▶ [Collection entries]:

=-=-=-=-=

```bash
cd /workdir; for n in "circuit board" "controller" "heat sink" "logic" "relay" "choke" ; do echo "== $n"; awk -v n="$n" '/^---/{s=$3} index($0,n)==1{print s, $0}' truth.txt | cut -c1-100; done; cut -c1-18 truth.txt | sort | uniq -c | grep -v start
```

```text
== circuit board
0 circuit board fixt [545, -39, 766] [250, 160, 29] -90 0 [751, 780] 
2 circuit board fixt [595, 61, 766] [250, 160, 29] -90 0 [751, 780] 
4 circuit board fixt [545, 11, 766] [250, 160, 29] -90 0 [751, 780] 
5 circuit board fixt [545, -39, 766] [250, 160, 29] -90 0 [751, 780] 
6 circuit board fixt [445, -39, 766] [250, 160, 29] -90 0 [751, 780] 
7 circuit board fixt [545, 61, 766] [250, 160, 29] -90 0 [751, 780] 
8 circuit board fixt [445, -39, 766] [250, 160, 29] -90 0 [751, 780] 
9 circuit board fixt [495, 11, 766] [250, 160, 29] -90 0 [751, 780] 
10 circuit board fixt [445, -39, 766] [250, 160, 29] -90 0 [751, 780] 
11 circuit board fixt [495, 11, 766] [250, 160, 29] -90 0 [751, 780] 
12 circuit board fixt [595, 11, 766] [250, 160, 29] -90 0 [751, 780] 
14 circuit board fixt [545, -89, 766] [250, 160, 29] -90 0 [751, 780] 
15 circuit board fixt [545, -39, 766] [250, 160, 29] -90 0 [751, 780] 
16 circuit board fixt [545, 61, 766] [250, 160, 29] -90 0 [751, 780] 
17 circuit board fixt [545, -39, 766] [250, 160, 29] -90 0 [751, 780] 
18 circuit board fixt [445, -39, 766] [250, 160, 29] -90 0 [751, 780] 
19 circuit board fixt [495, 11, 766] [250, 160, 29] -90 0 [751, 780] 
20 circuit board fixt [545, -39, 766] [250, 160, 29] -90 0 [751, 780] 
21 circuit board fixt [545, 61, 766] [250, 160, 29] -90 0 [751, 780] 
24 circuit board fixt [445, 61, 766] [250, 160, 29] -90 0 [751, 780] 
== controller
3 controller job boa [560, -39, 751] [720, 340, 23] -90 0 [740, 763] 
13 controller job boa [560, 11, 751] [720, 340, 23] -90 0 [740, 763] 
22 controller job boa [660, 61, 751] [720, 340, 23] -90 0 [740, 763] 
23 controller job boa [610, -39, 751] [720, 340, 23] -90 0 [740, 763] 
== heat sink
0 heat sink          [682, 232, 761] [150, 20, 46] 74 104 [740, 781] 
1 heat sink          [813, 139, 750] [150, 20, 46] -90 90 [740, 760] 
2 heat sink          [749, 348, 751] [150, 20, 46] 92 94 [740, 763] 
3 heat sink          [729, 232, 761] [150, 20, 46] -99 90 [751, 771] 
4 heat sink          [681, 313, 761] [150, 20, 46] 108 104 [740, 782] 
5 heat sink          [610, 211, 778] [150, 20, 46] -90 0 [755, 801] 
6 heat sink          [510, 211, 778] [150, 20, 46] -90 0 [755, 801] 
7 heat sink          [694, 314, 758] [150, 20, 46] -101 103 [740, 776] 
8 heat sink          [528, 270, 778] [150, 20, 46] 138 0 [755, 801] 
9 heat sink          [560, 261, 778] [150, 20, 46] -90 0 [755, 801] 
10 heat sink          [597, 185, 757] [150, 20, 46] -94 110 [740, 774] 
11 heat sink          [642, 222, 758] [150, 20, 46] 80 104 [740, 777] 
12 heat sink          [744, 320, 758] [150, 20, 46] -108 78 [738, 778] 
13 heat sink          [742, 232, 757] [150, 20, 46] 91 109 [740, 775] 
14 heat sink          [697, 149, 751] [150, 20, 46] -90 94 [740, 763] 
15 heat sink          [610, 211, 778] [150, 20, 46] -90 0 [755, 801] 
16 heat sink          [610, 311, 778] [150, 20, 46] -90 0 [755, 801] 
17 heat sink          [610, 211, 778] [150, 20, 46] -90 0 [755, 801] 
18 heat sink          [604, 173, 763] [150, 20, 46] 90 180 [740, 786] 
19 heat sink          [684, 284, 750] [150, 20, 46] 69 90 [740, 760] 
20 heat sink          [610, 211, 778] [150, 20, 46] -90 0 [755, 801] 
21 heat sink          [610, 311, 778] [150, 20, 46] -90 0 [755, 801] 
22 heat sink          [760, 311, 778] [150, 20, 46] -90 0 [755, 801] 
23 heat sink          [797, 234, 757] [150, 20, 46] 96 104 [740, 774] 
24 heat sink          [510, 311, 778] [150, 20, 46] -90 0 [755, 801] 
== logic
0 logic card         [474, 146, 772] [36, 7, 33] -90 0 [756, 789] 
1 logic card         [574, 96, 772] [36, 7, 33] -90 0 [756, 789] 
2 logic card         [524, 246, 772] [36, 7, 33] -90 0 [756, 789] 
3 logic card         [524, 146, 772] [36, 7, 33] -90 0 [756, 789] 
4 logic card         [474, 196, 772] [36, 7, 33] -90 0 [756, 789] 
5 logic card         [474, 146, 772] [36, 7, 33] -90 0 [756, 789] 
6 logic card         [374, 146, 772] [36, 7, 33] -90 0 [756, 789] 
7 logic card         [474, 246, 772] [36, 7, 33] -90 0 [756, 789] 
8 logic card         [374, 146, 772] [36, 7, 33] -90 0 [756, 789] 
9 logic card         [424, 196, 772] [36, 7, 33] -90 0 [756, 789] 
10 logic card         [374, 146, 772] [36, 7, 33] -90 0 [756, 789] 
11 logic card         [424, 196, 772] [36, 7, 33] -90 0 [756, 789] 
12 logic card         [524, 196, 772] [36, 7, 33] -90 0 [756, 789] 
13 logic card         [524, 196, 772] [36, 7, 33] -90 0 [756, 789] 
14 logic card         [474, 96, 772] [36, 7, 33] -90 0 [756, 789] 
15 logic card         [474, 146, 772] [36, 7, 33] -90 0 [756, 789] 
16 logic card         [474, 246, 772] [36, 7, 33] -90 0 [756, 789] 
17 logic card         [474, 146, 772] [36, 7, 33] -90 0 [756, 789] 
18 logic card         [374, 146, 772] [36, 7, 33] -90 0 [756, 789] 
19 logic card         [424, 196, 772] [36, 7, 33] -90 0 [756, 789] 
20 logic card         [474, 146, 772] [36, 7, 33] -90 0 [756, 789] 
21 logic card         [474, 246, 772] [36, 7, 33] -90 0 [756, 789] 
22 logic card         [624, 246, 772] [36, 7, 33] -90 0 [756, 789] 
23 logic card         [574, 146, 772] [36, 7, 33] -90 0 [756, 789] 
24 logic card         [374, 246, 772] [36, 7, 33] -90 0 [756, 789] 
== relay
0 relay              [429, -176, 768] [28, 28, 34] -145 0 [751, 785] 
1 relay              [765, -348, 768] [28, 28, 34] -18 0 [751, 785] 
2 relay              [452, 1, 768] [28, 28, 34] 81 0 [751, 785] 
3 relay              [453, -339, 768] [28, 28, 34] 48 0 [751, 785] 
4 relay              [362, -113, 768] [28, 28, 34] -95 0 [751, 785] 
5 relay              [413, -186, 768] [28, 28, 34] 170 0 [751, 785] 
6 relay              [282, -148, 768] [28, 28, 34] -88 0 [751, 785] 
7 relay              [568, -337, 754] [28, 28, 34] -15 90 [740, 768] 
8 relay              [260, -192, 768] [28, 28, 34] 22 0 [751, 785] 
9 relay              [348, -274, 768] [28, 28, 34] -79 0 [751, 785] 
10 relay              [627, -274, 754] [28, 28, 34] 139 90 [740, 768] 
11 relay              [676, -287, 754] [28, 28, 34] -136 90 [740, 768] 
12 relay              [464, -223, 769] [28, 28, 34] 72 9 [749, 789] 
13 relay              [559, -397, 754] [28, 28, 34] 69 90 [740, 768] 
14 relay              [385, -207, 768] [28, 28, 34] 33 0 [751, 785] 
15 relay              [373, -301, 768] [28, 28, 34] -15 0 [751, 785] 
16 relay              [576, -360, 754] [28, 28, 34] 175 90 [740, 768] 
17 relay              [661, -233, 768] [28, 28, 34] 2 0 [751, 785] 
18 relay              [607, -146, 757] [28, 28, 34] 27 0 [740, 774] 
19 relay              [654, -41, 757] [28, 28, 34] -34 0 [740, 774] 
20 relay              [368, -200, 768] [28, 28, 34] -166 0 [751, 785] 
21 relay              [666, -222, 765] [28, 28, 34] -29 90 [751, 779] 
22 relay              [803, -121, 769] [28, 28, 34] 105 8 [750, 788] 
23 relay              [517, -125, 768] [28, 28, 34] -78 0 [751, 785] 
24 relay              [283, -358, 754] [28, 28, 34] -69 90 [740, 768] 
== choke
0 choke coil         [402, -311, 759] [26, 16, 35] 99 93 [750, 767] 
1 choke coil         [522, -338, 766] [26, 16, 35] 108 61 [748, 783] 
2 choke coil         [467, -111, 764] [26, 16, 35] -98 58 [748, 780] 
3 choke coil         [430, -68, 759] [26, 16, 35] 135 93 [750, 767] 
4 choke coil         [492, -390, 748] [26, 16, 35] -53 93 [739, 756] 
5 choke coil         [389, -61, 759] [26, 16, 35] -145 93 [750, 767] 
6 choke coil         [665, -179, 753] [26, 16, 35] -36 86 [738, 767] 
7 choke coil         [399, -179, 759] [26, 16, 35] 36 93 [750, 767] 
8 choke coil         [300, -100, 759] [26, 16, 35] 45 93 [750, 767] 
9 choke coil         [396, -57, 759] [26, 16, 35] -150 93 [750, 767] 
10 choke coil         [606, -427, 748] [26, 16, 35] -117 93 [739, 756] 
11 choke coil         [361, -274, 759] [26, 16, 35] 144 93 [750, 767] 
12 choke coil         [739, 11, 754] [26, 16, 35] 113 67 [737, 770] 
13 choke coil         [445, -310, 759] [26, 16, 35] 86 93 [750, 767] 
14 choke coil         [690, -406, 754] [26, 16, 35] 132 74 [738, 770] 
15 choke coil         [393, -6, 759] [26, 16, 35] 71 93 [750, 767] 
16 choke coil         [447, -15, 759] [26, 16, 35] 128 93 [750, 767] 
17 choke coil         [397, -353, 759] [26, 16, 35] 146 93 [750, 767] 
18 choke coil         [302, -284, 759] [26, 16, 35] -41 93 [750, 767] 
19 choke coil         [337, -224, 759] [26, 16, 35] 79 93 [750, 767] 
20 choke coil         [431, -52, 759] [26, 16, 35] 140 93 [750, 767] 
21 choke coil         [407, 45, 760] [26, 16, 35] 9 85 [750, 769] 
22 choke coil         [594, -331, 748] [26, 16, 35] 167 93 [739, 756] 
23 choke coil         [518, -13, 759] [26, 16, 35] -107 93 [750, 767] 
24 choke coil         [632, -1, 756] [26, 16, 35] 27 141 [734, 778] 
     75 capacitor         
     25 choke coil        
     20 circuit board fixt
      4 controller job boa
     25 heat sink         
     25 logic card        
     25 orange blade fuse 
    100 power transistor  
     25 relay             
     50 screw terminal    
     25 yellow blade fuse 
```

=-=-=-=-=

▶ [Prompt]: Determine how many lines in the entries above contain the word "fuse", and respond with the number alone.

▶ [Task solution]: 2